# Prove $\gcd(a,b)=\gcd(a+b,\operatorname{lcm}(a,b))$

Any ideas on how to prove this equality? I tried various methods, using properties of gcd and lcd, but I can't prove it.

• @RSerrao : You could make the same correction in your notation that I made when I edited the question. $\qquad$ – Michael Hardy Nov 12 '16 at 1:25

First we prove that if $\gcd(u,v)=1$ then $\gcd(u+v,uv)=1$

Proof:

If $\gcd(u+v,uv)\neq 1$ there is a prime $p$ such is $p|u+v$ and $p|uv$

Now if $p|uv$ then $p|u$ or $p|v$. Without loss of generality we can assume $p|u$.

Now from $p|u+v$ and $p|u$ we get $p|v$. So $p$ is a common factor of $u$ and $v$. Contradiction.

Going back to the problem:

Assume $d=\gcd(a,b)$ we have $a=du$ and $b=dv$ with $\gcd(u,v)=1$

Also we have $\text{lcm}(a,b)=duv$

So on the right side we have:

$\gcd(d(u+v),duv)=d\gcd(u+v,uv)=d$

Which was to be proved.

Below are a few proofs. We use notation $\ (x,y) := \gcd(x,y)\$ and $\ [x,y] := {\rm lcm}(x,y)$

First, recalling that gcd distributes over lcm we obtain

$$(a\!+\!b,[a,b])\, =\, [(a\!+\!b,a),(a\!+\!b,b)]\, =\, [(b,a),(a,b)]\, =\, (a,b)$$

Or, cancelling $\,(a,b)\,$ reduces to case $\,(a,b) = 1\,$ so $\,ab = [a,b],\$ so by Euclid's Lemma

$$\begin{eqnarray}(a\!+\!b,\color{#c00}a) = (b,a)= 1\\ (a\!+\!b,\color{#c00}b)=(a,b)=1\end{eqnarray}\ \Rightarrow\ 1 = (a\!+\!b,\color{#c00}{ab}) = (a\!+\!b,[a,b])$$

Or, by the gcd * lcm law $\,(a,b)[a,b] = \color{#0a0}{ab}\,$ and gcd laws (associative, commutative, distributive)

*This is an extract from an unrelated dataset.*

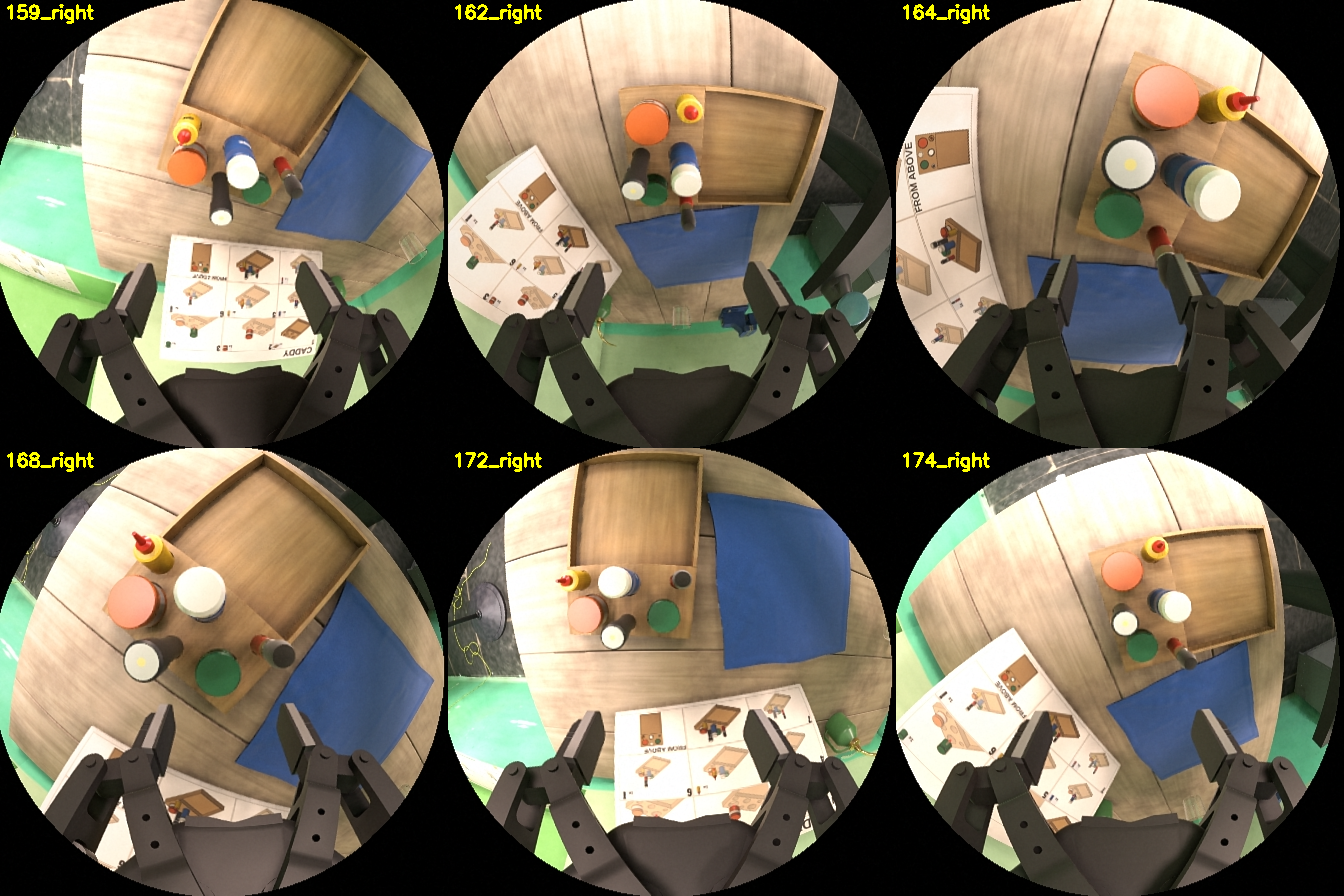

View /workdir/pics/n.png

$$(a,b)\ (a\!+\!b, [a,b])\ =\ (a(a\!+\!b),\,b(a\!+\!b),\, \color{#0a0}{ab})\ =\ (aa,bb,ab)\ =\ (a,b)^2$$

therefore we infer $\ (a+b,[a,b]) = (a,b)\$ by cancelling $\ (a,b)\neq 0$

You may want to try and prove first that

$\operatorname{gcd}(a, b) = \operatorname{gcd}(b, a - b)$

This identity should be enough to get you rolling. You will just have to be able to use it correctly.

Alternatively, try this approach. Suppose $d$ is the gcd of $a$ and $b$. Show it divides $a+b$ and $\operatorname {lcm}(a, b)$.

Then suppose $d'$ is the gcd of $a+b$ and $\operatorname {lcm}(a, b)$. Show $d'$ divides both $a$ and $b$. Hence $d$ divides $d'$ which divides $d$, meaning they must be equal.

Let gcd(a,b)=d. a=ds , b=de . a+b=d(e+s). lcm(a,b)=ab/d=des. Assume x greater than d divides des,d(e+s). By the first it divides one of e and s. But if it divides one, it must divide both by the second. But hten dx is the gcd a contradiction.